My one complaint with Michael Tanner’s article is its title, “‘Death panels’ were an overblown claim—until now” . . . are you really so sure about that? If the claim isn’t overblown now, maybe it never was. Isn’t it just possible, Mr. Tanner, that Gov. Palin understood from the beginning what it took you a while to figure out? So the Democrats said there were no death panels in the bill. So they also said, “If you like your present health insurance, you can keep it”—but they didn’t write the bill that way. (Rather to the contrary, actually.) Who’s really worth believing here?

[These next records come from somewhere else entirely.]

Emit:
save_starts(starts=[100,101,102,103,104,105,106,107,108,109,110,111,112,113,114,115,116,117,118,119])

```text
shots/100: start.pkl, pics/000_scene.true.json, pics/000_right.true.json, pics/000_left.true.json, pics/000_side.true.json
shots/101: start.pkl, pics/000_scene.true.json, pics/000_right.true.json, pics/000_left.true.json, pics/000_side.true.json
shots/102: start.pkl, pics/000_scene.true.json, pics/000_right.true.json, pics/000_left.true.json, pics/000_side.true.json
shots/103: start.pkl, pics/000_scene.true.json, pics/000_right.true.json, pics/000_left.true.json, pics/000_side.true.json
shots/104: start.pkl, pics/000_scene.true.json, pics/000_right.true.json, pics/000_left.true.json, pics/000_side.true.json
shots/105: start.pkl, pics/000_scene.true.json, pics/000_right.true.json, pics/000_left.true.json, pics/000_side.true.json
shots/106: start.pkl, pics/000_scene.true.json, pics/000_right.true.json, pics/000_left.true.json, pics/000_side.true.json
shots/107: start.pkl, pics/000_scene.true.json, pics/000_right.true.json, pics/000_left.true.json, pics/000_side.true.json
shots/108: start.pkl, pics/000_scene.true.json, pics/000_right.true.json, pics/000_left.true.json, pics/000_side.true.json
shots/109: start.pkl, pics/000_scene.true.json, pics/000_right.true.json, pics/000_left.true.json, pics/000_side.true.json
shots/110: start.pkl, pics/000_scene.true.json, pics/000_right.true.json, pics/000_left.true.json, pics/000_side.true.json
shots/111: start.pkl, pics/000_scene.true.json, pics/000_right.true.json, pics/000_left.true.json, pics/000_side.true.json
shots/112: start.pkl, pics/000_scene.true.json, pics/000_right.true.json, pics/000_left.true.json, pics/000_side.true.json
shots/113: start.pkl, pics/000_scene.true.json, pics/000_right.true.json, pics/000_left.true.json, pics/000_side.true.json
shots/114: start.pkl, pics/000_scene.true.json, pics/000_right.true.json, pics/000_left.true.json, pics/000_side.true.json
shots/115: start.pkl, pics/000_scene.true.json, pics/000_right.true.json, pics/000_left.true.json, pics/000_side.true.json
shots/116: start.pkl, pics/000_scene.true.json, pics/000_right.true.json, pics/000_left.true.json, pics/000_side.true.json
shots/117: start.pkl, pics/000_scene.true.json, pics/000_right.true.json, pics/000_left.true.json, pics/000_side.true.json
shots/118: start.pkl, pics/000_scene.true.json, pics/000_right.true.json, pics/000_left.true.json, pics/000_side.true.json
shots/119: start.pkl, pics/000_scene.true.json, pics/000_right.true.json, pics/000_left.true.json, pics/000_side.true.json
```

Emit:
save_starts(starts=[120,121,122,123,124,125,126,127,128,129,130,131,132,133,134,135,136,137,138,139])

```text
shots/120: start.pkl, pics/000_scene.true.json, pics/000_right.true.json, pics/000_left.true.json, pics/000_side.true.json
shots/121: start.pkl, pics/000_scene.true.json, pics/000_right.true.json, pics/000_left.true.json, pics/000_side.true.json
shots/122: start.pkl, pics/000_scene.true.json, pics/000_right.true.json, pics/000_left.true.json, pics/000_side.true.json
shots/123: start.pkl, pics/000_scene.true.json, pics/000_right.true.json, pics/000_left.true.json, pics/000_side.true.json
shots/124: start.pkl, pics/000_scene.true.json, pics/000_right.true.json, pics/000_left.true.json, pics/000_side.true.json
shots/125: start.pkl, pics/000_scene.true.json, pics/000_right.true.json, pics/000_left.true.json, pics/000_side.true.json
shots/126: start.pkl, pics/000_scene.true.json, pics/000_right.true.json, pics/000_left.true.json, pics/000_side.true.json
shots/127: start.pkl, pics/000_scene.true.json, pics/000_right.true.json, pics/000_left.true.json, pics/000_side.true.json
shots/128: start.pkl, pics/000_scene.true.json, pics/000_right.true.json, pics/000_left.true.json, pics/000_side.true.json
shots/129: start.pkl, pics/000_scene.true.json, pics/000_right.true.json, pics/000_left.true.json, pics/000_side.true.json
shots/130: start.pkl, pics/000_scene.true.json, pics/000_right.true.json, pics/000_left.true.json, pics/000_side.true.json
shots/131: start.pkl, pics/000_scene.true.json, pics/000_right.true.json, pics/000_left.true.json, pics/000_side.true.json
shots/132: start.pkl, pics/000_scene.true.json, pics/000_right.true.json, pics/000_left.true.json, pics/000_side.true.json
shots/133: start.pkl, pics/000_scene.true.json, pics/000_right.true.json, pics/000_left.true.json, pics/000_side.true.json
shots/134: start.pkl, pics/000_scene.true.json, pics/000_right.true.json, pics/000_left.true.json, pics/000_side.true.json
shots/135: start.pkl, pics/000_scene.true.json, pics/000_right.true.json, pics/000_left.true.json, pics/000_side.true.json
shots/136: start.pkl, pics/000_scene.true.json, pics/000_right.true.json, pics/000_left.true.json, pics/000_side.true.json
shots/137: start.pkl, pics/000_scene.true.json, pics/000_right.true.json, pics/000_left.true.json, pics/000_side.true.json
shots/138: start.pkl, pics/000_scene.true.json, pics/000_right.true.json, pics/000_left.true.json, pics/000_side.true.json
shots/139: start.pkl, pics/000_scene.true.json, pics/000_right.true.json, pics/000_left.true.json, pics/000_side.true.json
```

A Democrat not of the machine

I’ve said before that I think the greatest need in American politics is more politicians who, like Sarah Palin, are independent of the party machines, and thus willing to call out and take down their own party when it deserves it—and particularly for a Democratic equivalent to Gov. Palin. There aren’t many like that on the Republican side of the aisle (Nikki Haley, whom Gov. Palin recently endorsed for governor of South Carolina, is one notable exception; that would be why the GOP leadership down in Columbia is trying to destroy her before she wins the nomination), but if they’re thin on the ground among Republicans, they would seem to be nearly absent among Democrats. The only real figure I can find right now is blogger Mickey Kaus, currently challenging incumbent Barbara Boxer in the Democratic primary for U.S. Senate in California. His challenge is probably doomed to fail, which is too bad; I have to agree with Jonah Goldberg:

Kaus is way too liberal for me. But that doesn’t mean he wouldn’t be an exhilarating addition to the Senate in the grand tradition of Daniel Patrick Moynihan. Like Moynihan, Kaus is a fearless asker of hard and unwanted questions. He may have the single most finely attuned B.S. detector of anyone in the journalism business—or any other business.